Links to Resources by Language

Although there is an elegant relationship between C and Unix which makes it attractive to write a shell in the former, to minimize frustration I suggest trying a higher-level language first. Ideally the language will have good support for:

• making POSIX syscalls
• string manipulation
• hash tables

Languages that provide a lot of their own infrastructure with regards signals or threads may be much more difficult to use.

C++

http://basepath.com/aup/ex/group__Ux.html

Common Lisp

The most convenient library would be iolib, which you can get through Quicklisp. You'll need to install libfixposix first.
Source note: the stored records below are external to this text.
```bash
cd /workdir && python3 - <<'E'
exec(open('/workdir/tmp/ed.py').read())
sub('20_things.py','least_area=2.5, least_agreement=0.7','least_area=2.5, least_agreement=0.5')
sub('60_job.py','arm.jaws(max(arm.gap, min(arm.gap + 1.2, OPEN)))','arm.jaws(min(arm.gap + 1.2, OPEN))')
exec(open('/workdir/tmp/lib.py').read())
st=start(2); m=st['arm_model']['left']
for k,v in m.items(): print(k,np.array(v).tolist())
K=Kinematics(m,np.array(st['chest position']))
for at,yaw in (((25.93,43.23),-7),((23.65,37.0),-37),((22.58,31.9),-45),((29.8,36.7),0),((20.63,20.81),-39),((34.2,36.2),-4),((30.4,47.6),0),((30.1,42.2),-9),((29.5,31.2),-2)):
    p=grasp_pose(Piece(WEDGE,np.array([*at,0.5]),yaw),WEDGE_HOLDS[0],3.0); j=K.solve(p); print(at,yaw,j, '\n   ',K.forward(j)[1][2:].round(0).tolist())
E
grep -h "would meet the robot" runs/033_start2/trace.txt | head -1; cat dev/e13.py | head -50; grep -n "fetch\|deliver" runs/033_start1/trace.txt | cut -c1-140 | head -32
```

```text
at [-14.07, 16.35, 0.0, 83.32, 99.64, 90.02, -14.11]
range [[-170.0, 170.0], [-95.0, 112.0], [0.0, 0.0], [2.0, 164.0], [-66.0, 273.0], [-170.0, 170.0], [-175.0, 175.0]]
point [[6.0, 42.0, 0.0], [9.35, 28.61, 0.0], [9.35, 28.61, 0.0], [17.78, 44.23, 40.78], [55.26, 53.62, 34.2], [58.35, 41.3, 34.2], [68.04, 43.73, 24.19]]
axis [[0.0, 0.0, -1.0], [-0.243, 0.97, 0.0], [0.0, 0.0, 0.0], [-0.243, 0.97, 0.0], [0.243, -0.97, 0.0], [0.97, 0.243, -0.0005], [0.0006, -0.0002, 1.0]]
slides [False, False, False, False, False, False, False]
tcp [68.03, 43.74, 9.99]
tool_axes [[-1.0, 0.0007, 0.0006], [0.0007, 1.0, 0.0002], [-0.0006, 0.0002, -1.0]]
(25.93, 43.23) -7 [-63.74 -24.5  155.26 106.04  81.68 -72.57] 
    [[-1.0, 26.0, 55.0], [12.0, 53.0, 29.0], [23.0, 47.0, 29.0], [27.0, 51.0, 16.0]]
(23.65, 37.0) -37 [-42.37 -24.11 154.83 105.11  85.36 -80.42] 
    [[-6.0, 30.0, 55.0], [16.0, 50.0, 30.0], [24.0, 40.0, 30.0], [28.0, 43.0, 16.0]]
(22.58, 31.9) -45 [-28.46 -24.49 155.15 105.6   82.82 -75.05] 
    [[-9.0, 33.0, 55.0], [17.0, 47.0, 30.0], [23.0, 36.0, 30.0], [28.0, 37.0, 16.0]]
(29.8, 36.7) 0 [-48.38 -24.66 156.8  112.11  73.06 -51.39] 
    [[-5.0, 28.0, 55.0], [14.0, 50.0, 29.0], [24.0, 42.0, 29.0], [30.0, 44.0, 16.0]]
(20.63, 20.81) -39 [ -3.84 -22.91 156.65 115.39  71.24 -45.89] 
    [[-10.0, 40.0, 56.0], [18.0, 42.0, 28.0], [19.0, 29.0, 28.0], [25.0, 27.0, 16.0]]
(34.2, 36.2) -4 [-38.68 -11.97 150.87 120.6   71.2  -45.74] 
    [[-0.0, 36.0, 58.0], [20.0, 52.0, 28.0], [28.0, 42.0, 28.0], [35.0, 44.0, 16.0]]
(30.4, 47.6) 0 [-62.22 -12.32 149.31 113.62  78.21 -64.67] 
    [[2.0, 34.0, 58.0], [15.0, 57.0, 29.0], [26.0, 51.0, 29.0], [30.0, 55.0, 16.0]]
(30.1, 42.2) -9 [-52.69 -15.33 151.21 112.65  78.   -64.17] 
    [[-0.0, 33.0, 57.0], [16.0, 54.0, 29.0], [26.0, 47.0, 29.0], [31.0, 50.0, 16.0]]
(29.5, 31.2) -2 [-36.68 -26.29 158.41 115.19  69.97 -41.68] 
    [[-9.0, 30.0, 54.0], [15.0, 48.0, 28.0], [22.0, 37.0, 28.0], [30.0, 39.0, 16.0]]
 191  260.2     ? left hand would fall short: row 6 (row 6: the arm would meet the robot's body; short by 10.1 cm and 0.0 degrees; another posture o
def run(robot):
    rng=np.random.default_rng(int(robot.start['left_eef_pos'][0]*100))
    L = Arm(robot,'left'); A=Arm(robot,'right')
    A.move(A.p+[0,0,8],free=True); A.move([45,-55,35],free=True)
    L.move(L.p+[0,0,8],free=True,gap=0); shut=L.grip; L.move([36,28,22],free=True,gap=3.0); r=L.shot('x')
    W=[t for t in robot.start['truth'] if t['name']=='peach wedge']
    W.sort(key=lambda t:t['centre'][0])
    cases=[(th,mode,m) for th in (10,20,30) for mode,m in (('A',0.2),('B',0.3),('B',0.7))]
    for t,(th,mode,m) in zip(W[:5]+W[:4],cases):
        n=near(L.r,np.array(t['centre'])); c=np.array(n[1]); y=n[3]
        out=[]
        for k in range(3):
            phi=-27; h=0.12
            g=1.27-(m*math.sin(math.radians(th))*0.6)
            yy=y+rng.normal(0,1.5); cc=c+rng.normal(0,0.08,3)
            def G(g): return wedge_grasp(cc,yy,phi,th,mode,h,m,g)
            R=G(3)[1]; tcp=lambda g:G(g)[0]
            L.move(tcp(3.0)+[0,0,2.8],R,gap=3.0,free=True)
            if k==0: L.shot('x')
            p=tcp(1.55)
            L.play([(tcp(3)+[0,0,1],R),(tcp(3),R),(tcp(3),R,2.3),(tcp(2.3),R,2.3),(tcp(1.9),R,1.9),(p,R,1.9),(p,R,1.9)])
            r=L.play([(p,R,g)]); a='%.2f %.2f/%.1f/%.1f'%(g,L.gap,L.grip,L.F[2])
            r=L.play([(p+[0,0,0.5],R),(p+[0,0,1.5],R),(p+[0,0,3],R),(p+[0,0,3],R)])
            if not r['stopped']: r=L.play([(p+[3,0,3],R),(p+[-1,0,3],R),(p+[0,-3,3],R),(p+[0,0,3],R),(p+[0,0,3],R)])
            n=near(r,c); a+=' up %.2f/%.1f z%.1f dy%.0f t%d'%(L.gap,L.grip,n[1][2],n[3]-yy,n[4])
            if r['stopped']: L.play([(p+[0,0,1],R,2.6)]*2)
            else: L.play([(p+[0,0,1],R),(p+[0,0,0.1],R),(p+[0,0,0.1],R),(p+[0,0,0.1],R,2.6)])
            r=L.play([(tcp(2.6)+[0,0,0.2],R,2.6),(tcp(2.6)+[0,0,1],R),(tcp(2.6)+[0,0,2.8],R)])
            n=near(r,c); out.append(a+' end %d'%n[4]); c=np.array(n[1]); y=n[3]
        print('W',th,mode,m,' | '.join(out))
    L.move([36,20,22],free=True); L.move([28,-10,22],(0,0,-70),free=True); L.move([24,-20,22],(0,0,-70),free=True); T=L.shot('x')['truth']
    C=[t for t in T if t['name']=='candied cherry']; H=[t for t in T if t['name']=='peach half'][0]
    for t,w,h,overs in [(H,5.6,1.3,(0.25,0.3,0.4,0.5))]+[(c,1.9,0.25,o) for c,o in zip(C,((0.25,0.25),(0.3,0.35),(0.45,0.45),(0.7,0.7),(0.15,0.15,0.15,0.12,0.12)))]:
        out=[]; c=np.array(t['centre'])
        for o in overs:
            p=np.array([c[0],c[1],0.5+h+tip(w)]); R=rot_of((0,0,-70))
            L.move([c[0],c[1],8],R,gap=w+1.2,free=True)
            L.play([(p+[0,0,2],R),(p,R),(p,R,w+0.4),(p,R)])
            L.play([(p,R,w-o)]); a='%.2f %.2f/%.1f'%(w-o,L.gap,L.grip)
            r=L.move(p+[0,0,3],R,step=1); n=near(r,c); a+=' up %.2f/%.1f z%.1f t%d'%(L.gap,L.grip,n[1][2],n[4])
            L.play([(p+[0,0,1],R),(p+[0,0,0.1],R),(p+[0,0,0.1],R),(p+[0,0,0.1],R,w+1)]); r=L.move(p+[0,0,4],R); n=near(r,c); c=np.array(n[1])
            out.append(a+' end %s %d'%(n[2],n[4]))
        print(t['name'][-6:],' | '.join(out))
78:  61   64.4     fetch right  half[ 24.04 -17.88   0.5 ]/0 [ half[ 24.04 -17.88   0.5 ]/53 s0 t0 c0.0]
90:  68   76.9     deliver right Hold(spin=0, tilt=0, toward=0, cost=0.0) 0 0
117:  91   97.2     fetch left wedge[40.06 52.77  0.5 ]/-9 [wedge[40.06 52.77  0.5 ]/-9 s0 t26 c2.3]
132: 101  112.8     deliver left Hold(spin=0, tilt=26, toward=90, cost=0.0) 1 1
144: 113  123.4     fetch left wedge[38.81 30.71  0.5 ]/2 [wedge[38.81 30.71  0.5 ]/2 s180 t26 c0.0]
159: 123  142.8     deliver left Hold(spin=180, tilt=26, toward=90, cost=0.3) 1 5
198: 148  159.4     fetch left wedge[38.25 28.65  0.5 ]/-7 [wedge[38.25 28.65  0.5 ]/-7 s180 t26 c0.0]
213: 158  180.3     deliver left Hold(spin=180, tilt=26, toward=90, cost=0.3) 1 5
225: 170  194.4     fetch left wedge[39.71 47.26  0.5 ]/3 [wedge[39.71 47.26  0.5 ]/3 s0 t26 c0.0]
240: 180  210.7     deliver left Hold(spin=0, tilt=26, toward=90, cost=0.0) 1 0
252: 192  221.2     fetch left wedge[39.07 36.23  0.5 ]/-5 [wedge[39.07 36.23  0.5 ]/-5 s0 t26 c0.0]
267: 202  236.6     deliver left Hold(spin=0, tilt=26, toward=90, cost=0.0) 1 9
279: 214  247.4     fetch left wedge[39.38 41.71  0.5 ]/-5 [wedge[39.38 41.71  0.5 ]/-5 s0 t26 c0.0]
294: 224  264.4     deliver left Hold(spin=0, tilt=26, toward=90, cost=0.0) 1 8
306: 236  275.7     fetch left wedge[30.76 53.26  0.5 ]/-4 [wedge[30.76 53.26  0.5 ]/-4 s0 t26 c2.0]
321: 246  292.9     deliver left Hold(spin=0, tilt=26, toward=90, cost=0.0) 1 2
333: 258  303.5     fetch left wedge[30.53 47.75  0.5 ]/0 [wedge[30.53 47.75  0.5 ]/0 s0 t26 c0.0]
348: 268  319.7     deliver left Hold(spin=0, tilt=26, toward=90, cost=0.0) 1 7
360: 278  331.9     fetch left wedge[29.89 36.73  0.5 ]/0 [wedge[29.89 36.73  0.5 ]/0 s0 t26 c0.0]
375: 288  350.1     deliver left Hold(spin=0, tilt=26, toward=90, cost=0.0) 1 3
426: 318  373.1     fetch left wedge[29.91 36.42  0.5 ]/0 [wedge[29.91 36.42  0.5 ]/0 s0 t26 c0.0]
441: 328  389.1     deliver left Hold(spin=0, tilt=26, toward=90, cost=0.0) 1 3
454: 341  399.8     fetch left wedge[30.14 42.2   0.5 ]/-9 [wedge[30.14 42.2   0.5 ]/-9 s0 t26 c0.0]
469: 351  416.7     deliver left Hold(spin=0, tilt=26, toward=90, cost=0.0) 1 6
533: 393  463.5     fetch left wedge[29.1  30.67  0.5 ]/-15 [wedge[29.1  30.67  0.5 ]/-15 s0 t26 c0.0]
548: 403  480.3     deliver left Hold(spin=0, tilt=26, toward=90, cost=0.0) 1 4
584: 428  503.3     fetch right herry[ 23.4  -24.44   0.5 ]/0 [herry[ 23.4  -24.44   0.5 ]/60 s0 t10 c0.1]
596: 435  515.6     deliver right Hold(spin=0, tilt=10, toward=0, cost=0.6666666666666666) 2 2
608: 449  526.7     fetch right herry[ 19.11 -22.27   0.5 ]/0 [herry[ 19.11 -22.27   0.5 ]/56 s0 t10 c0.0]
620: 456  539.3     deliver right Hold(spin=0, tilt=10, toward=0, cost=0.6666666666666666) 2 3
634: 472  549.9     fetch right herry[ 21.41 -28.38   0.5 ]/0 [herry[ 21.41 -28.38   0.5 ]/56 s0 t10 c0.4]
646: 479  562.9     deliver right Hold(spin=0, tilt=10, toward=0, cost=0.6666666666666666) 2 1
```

There's also sb-posix in sbcl for the daring.

Haskell

• use the unix package
• Hell might be a starting point

Java / JVM-based languages

You will probably run into issues related to the JVM, particularly with signals and forking, but as a starting point, you could do worse than loading libc with JNA.

There's also jtux.

Lua

There are a variety of approaches, but ljsyscall looks promising. luaposix might be sufficient.

OCaml

• Unix module
• lambda-term
• parsing with OCamllex and menhir

See also Unix system programming in OCaml, cash.

perl

See perlfunc(3perl); all the functions we want are at hand, usually with the same name.

Python

Although Python provides higher-level abstractions like subprocess, for the purposes of this workshop you probably want to use the functions in os.

Please note an important gotcha for stage 2! Since Python 3.4, fds have defaulted to non-inheritable, which means you'll need to explicitly os.set_inheritable(fd, True) any file descriptor you intend to pass down to a child.

Racket

The implementation seems a little too heavy to do this conveniently, but see the Scheme section below for alternatives.

Ruby

Process has most of what you need. You can use Shellwords but you decide if it's cheating or not.

Rust

Although we use few enough calls that you could just create bindings directly, either to libc with the FFI or by directly making syscalls, for just getting something working, the nix-rust library should provide all the necessary facilities.

Scheme

Guile already has all the calls you need; see the POSIX section of the Guile manual. Another approach would be to use something like Chibi Scheme with bindings to libc calls.

Tcl

Although core Tcl doesn't provide what's necessary, expect probably does. For example, Tcl doesn't have a way to exec, but expect provides overlay to do this.